Tak perlu kau bahas tentang karma. Tentang hukum rimba makan
dan dimakan. Tentang benih yang ditabur dan hasil yang dipanen. Aku sudah tidak
peduli. Sejak semua pergi, dan mungkin kau pun akan menyusul pergi, aku sudah
tak peduli dengan diriku sendiri. Toh, siapa aku? Sudah kubilang dari awal. Aku
bukan siapa-siapa. Siapa yang akan menemaniku. Sudah kutegaskan pada diriku
sendiri, aku memang tak pantas punya teman, apalagi ditemani.
Aku sudah jatuh di jurang yang (kurasa) cukup dalam. Buat
apa kau masih mencoba memberitahuku rasanya jatuh. Sakit, kan? Aku sudah tahu. Aku
mengerti perihnya. Dan aku paham pedihnya yang teramat menyiksa.
Jadi, pergilah!
Aku tak akan menghalangimu pergi. Dan aku tak akan pernah
menyalahkanmu pernah mengunjungiku. Karena sejatinya, akulah di sini yang ‘selalu’
salah.
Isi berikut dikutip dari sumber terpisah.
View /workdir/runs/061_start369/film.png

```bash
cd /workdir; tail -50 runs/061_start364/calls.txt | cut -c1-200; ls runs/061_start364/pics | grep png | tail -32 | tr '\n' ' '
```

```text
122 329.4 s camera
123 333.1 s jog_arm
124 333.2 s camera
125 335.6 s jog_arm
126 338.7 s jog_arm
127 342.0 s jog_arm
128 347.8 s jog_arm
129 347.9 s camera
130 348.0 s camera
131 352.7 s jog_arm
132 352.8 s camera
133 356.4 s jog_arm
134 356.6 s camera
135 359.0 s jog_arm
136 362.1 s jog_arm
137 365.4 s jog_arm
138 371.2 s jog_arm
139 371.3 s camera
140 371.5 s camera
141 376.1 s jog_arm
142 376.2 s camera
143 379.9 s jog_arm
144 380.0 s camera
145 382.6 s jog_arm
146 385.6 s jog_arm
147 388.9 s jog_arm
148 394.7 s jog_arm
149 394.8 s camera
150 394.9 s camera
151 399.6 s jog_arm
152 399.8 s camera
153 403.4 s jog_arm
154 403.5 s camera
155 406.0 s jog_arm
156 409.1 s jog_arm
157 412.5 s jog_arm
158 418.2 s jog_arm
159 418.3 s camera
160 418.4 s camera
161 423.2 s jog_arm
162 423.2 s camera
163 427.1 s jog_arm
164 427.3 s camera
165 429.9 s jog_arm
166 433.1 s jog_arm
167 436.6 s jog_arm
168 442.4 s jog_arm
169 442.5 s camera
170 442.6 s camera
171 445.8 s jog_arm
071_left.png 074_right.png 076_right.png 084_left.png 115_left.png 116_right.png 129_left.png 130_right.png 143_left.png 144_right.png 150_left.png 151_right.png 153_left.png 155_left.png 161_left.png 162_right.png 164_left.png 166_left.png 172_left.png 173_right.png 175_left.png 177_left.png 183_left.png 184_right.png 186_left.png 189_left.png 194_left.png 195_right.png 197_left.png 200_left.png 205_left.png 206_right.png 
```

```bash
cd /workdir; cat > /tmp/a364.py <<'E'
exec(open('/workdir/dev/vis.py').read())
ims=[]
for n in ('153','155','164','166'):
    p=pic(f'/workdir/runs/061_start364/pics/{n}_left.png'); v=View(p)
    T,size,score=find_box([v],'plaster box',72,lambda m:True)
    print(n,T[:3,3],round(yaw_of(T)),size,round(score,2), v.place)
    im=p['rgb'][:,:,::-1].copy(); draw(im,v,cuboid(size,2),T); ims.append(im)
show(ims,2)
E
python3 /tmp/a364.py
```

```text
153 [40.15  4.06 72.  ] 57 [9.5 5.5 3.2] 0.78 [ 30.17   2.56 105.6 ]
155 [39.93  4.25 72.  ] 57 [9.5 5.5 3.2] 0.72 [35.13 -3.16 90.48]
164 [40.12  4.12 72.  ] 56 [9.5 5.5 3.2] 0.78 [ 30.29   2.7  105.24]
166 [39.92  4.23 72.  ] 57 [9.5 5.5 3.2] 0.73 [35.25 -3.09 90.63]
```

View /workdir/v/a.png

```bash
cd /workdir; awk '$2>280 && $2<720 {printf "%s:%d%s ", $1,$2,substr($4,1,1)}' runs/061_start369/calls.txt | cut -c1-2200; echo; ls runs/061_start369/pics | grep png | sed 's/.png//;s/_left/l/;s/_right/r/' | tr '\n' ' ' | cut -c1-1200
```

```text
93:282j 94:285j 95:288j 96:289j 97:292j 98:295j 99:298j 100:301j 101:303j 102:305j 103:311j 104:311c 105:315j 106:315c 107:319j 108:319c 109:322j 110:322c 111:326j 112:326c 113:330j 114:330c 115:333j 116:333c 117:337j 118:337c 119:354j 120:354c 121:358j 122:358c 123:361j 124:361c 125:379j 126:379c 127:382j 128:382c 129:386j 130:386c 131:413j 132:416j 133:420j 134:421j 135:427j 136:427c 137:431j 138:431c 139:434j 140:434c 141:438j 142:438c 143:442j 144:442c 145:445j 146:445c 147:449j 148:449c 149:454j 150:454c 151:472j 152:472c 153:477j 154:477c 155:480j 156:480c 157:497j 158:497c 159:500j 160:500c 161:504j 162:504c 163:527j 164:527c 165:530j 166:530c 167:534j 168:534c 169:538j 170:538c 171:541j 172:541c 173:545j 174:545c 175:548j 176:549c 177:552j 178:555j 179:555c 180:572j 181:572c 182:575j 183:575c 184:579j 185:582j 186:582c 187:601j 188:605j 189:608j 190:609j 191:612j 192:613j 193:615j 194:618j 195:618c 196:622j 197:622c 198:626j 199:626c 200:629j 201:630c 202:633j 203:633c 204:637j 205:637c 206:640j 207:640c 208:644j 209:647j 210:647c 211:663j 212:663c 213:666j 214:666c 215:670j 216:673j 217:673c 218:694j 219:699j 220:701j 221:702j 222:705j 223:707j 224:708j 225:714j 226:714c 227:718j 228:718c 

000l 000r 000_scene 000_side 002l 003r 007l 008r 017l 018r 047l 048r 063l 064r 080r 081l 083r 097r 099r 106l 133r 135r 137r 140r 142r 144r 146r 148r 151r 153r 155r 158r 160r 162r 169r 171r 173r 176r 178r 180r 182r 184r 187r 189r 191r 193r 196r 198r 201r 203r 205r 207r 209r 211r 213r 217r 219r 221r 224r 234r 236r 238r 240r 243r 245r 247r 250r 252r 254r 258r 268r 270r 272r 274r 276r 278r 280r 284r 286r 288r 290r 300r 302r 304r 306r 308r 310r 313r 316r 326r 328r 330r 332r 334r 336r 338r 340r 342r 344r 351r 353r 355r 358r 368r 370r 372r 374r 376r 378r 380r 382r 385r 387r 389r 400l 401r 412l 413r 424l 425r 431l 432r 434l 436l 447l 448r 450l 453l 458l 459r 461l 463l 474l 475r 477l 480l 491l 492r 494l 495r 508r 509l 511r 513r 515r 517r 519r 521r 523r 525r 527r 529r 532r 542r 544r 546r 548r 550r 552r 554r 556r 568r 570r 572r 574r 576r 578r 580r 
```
Aku yang tak mampu menjaga pintu yang sedianya telah lama kututup
rapat-rapat.
Pergilah!
Tinggalkan aku dalam rasa hambar yang kian berhambur ini.
Kalau pun tak akan pernah kucecap itu manis. Bolehlah kiranya tak kusesap pahit
ini. Kalau pun memang aku tak pernah ditakdirkan untuk tertawa, aku harap tak ada (lagi) air mata.